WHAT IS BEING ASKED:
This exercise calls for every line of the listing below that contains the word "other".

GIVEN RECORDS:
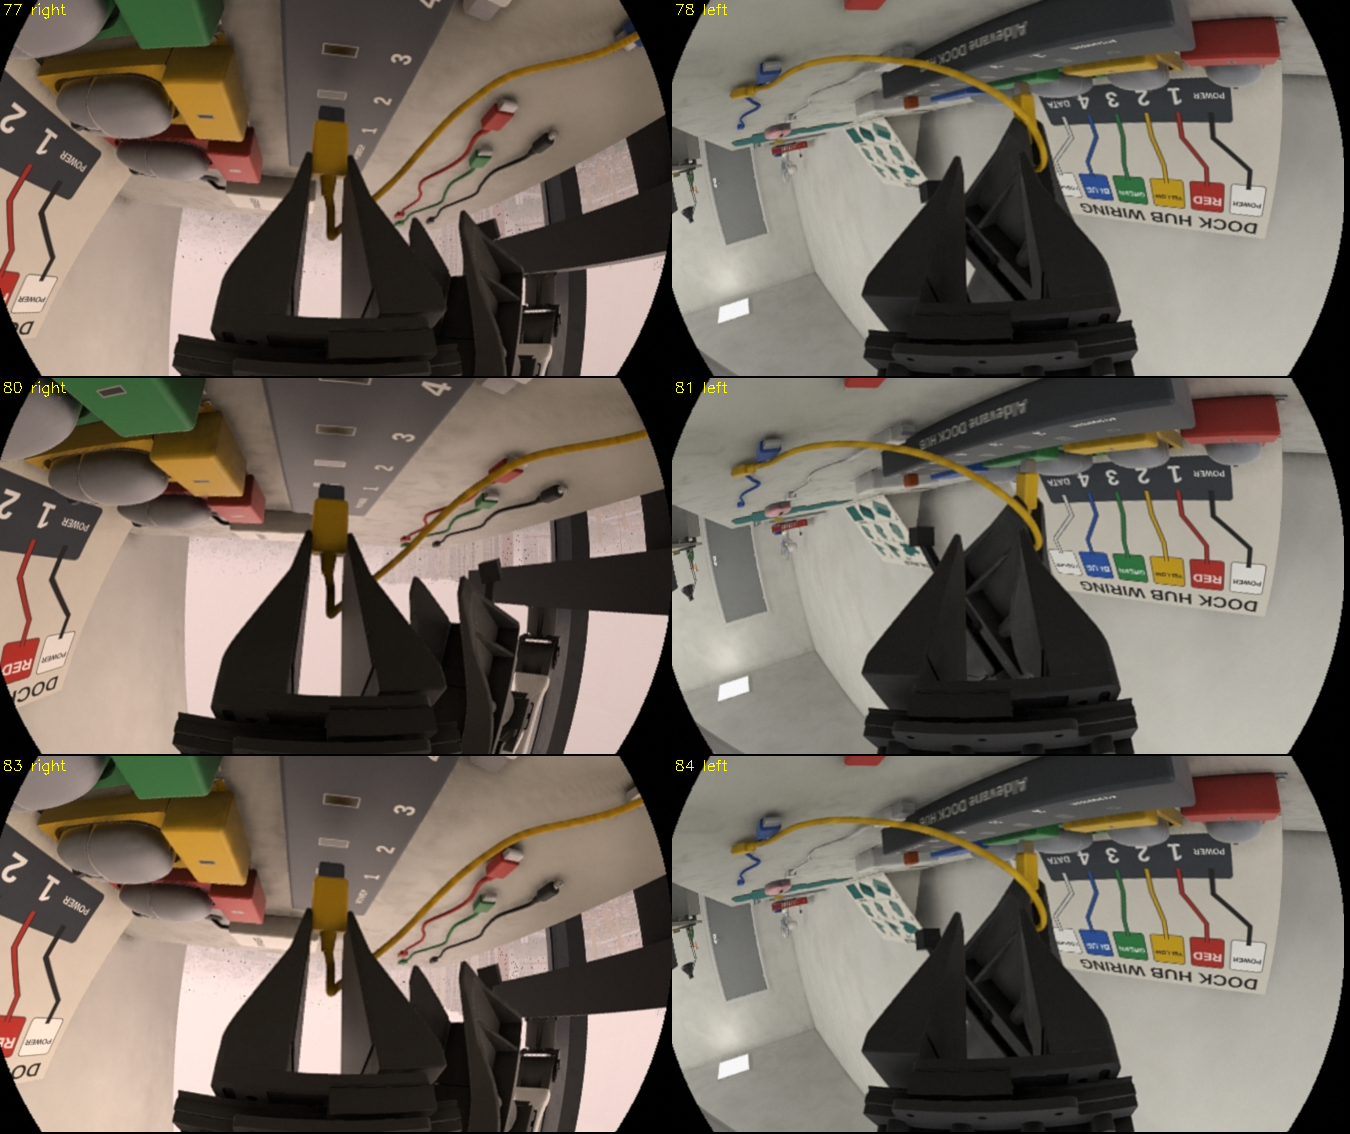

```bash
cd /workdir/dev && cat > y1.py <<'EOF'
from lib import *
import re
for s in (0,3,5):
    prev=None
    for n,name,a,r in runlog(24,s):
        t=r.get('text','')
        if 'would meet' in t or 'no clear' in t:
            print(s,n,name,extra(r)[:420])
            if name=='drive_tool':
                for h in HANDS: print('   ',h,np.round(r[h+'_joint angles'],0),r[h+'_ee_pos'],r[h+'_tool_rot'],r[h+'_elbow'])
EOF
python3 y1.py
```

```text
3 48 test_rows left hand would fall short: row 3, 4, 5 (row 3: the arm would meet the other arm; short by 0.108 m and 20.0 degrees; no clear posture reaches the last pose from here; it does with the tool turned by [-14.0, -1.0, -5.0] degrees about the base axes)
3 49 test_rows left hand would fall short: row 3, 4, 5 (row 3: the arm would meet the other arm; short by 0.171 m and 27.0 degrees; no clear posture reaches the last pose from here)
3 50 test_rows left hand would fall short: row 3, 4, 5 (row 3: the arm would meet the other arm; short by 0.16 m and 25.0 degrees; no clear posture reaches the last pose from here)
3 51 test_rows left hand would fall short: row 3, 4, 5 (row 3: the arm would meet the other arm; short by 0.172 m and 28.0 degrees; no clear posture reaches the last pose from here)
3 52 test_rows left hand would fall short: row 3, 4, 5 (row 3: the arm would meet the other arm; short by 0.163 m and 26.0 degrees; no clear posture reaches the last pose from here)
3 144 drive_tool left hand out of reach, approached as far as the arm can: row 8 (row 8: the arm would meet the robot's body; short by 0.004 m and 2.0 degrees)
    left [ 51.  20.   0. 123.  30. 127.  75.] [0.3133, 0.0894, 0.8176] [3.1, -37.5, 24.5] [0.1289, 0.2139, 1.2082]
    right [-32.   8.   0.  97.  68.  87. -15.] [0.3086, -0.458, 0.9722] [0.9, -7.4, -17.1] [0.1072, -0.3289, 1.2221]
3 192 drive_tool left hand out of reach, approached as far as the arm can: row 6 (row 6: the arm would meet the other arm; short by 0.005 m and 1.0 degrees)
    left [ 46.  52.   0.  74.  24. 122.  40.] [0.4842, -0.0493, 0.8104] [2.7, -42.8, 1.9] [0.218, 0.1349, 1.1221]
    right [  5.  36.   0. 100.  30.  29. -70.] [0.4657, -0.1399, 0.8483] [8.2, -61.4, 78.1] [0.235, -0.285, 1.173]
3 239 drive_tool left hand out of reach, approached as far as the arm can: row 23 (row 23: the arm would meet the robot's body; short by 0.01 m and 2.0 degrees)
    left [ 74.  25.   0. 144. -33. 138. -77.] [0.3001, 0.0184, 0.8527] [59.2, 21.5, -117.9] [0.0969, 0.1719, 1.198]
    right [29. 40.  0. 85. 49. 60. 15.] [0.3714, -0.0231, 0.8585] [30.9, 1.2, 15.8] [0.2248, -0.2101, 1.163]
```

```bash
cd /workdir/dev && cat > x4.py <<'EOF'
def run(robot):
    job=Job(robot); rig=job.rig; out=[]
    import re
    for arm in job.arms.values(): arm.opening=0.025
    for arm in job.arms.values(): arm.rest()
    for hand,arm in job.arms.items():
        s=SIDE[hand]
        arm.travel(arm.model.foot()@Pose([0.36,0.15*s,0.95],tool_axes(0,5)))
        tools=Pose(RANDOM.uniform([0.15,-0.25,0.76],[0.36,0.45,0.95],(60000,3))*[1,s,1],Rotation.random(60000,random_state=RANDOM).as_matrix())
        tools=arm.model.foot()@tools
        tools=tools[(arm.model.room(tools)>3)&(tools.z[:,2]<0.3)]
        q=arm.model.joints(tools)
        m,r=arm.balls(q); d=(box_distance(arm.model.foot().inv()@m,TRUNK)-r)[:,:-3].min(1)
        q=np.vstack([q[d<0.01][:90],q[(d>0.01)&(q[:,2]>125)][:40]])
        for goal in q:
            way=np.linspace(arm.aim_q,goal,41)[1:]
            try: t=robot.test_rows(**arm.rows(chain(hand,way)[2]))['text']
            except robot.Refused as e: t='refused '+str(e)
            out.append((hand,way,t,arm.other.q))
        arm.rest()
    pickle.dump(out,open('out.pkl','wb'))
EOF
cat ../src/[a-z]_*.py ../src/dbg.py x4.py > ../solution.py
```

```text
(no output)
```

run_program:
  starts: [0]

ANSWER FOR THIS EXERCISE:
3 48 test_rows left hand would fall short: row 3, 4, 5 (row 3: the arm would meet the other arm; short by 0.108 m and 20.0 degrees; no clear posture reaches the last pose from here; it does with the tool turned by [-14.0, -1.0, -5.0] degrees about the base axes)
3 49 test_rows left hand would fall short: row 3, 4, 5 (row 3: the arm would meet the other arm; short by 0.171 m and 27.0 degrees; no clear posture reaches the last pose from here)
3 50 test_rows left hand would fall short: row 3, 4, 5 (row 3: the arm would meet the other arm; short by 0.16 m and 25.0 degrees; no clear posture reaches the last pose from here)
3 51 test_rows left hand would fall short: row 3, 4, 5 (row 3: the arm would meet the other arm; short by 0.172 m and 28.0 degrees; no clear posture reaches the last pose from here)
3 52 test_rows left hand would fall short: row 3, 4, 5 (row 3: the arm would meet the other arm; short by 0.163 m and 26.0 degrees; no clear posture reaches the last pose from here)
3 192 drive_tool left hand out of reach, approached as far as the arm can: row 6 (row 6: the arm would meet the other arm; short by 0.005 m and 1.0 degrees)
            out.append((hand,way,t,arm.other.q))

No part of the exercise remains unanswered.